Brant is scheduled to make at least one more appearance. In a statement, Orleans Parish District Attorney Jason Williams said victim-impact testimony will be given on June 1.
“The District Attorney’s Office is pleased to have secured guilty pleas for three horrendous murders in our city by expediting the hearings, after much recent re-engagement by our team,” Williams said. “The office has been working for years to no avail on these matters, and (Tuesday) was a breakthrough moment to securing justice.”
The guilty pleas and the upcoming hearing were long-anticipated moments for Wood and Lindsay.
Notes are painted into the sidewalk at the
Jessica Hawk Garden on the St. Claude avenue neutral ground in New Orleans, Thursday, Feb. 8, 2018. Hawk was robbed and fatally stabbed in 2008. Her former fiancé, writer
Lee Horvitz, who recently passed, started a community garden in her memory. Joseph Brant has been convicted of murdering of Jessica Hawk and several other women.
Advocate Staff photo by SOPHIA GERMER
Lindsay and Brydum’s boyfriend made an annual pilgrimage to New Orleans in the years after her death trying to turn up clues that would solve her murder. They felt like they had reached a wall just before Brant finally confessed, Lindsay said.

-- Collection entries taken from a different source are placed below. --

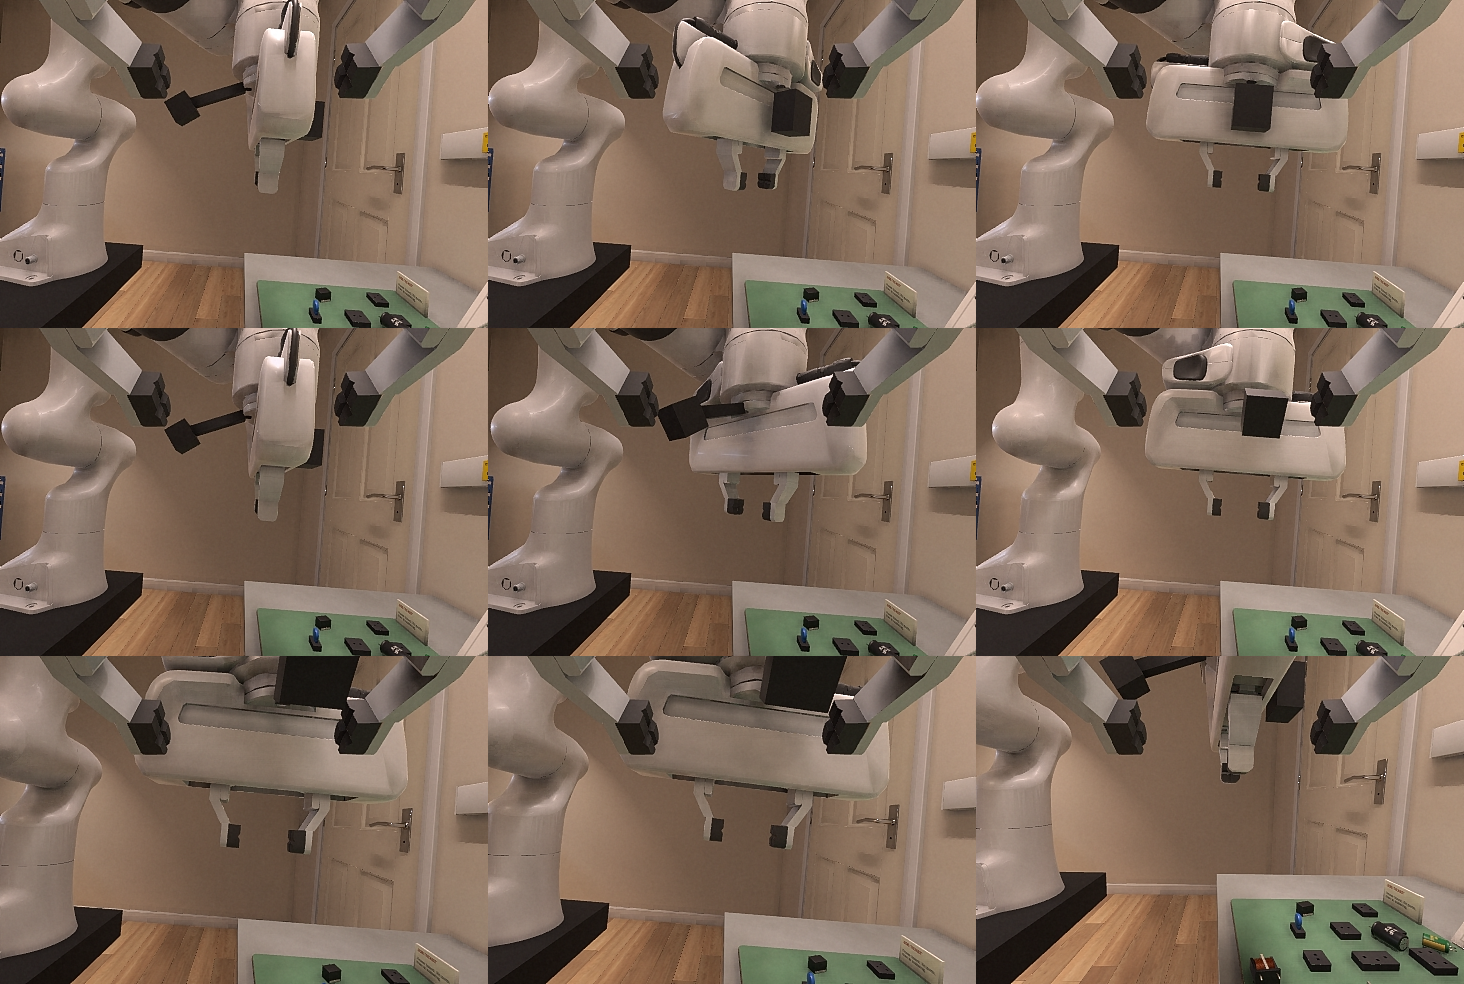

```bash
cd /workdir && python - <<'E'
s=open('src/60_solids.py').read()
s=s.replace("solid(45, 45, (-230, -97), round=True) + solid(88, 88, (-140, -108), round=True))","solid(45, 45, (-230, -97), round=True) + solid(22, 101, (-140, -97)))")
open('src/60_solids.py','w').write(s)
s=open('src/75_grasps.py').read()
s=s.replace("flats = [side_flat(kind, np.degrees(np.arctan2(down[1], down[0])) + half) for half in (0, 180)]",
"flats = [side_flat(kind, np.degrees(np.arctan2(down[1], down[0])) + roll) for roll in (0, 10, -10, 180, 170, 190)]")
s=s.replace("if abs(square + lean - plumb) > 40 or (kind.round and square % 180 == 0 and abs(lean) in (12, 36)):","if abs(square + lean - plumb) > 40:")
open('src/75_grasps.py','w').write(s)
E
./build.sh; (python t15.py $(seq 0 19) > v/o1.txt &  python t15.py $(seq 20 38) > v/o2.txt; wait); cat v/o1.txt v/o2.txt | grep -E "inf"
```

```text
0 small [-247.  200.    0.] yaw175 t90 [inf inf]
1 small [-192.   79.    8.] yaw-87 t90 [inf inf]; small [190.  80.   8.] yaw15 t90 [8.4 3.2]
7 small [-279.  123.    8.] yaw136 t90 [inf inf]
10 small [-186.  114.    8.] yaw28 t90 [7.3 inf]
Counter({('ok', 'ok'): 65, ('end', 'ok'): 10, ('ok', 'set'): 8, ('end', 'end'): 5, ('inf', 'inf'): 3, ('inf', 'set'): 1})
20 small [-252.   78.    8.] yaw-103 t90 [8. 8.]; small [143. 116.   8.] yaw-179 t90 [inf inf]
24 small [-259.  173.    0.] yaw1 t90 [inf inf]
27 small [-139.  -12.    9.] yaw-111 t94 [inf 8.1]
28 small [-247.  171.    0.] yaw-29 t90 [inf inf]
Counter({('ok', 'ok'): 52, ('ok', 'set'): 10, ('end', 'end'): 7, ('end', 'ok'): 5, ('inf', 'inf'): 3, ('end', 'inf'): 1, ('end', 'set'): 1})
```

Lindsay admitted to feeling frustration during the years between Brant’s confession and his formal guilty pleas this week. He’s long been prepared to serve as a family representative at a sentencing hearing.
“I was prepared to come back,” Lindsay said. “And in between, I knew that he would be going nowhere, and that public safety would be assured that Joseph Brant wasn’t going to kill anybody else.”